His lunchtime appearance on the playground is a breath of fresh air. Red and white silk baseball jacket, hair golden and greasy, Howie is the imaginary me I want them all to see when they look my way. Uli, Penny, and Gretchen circle us while the others edge closer.
“Is that the guy from Playboy?” Scotty, not the brightest crayon in the box, asks.
“Playgirl.”
Howie sits beside me and unwraps a tuna sandwich, twin to mine. “Just joining you guys for a little lunch and witchcraft,” he says. “Best school ever!”
I surge with pride. “How come you’re in magazines?” Scotty, the resident class knucklehead, asks. “Are you a movie star?”
Penny and Uli crack up. Howie clears his throat, puts down the sandwich. “Well,” he begins, “I’m an actor and an artist…”
“And a lovah!” Gretchen blurts.
Howie actually turns red—a first. “I’m all those things,” he admits. “And most recently I posed for a magazine … called Playgirl … a magazine that has pictures of men without clothes on.”
Surrounded by twenty-three twelve-year-olds he is suddenly reserved, thinking far more carefully about his answers.
“Ugh! Why?” Katrin, who somehow missed the news, stares openmouthed, tails and faces of the sardines her father had packed in her lunch all mushed in a slurry on her tongue.
“Listen,” Howie continues, “the human body is beautiful. The female and the male body. Who here has gone to the big art museum in Boston?” A flurry of hands. “And did you see any Greek statues?” Nods. “And were they naked?” Giggles. “Same thing. But in the museums they call it art and in the magazines people call it … something else.”
“Porno?” says Scotty.
“My dad gets Playboy,” Uli pipes up.
“My Grandpa Al does, too,” says another girl.
“My father doesn’t. My father would never. It’s disgusting,” says Katrin. What a little prude.

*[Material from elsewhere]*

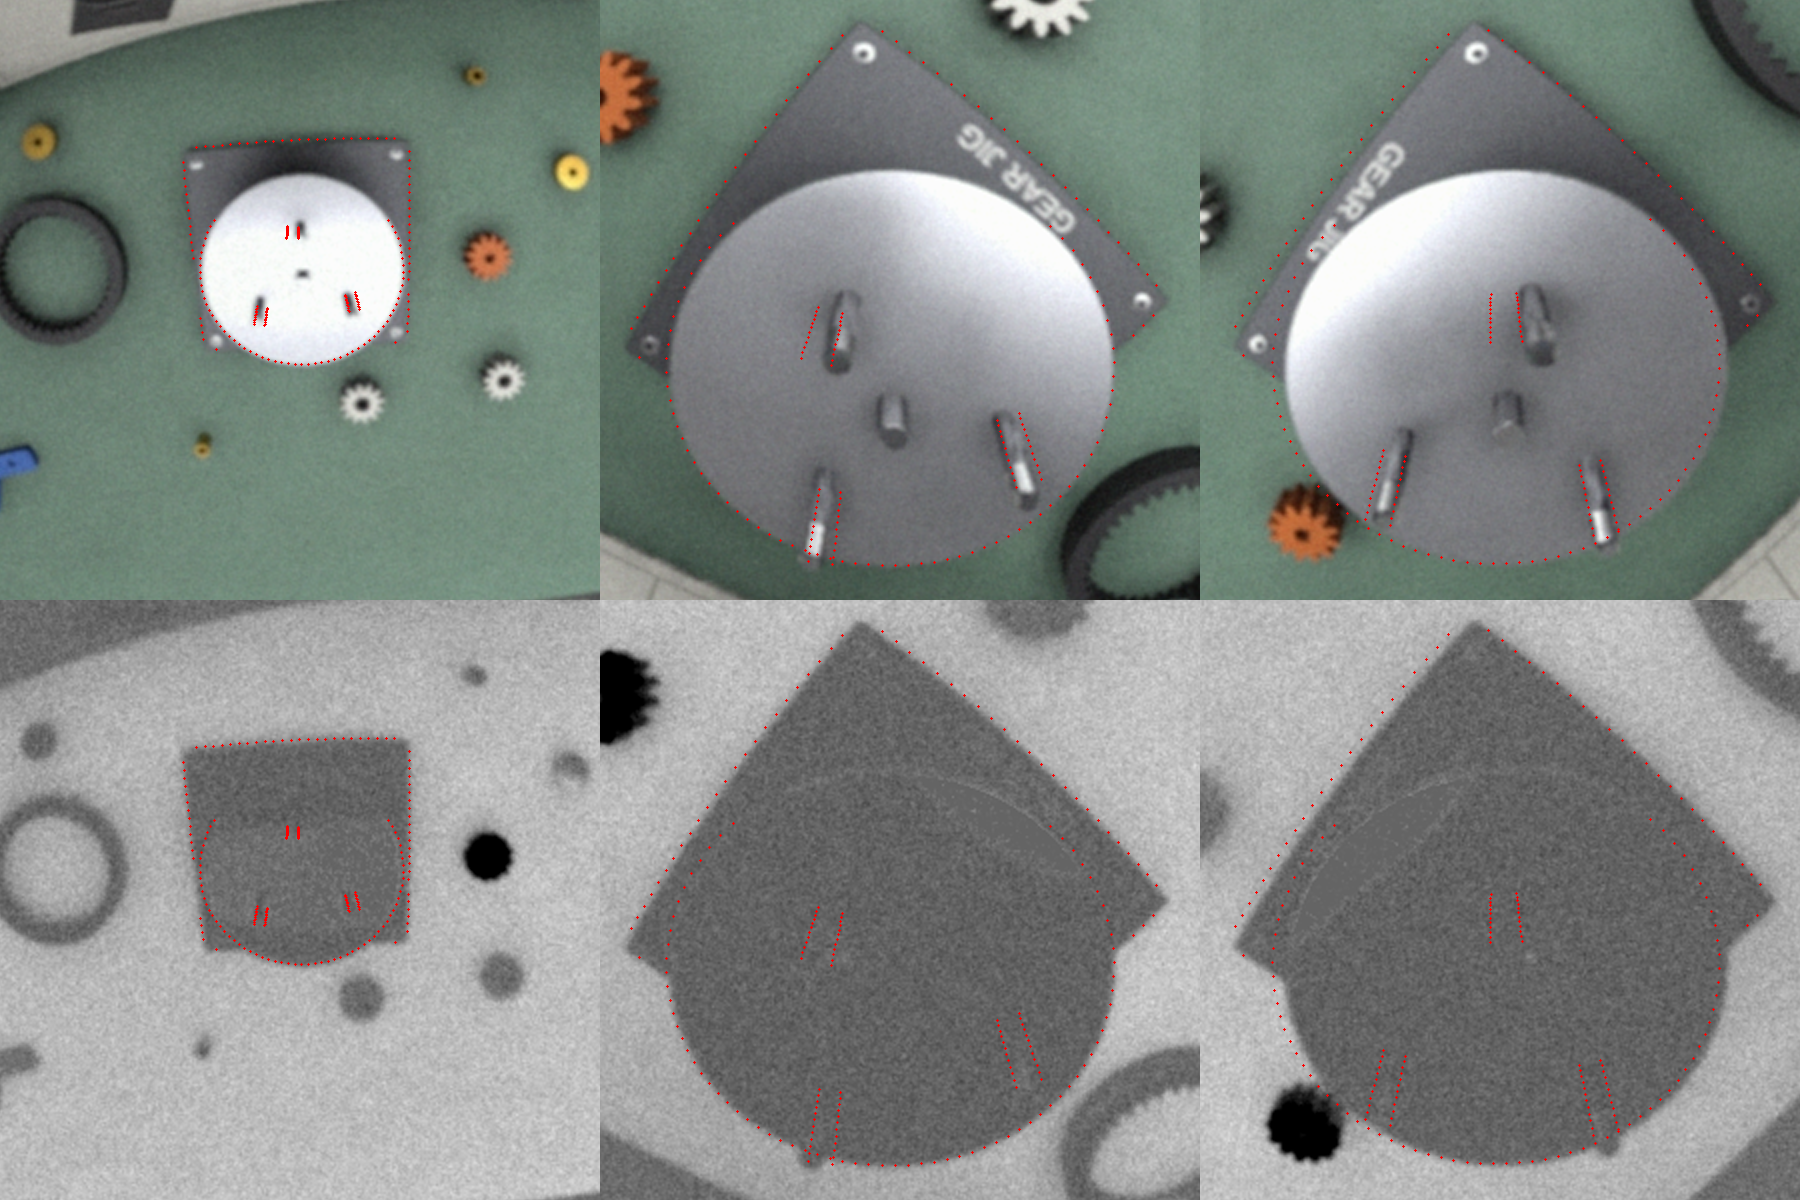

“The Greeks believed the human body is a work of art,” I say, echoing Howie. “Getting all uptight about nudity is so”—I search for the word, find it—“puritanical! Salem was filled with Puritans and look what happened. They ended up burning innocent people at the stake.”
“Wow,” Howie says. “You’ve really been paying attention, hombre. I better be careful what I say.”
“Do you get fan mail?” Scotty asks.
“A lot. Most of the people who write to me are girl-in-dormitory types who say things like ‘I love you Howie Wowie.’” We all laugh. “There were some letters from men, too. I don’t play that way, but I certainly appreciate being appreciated.”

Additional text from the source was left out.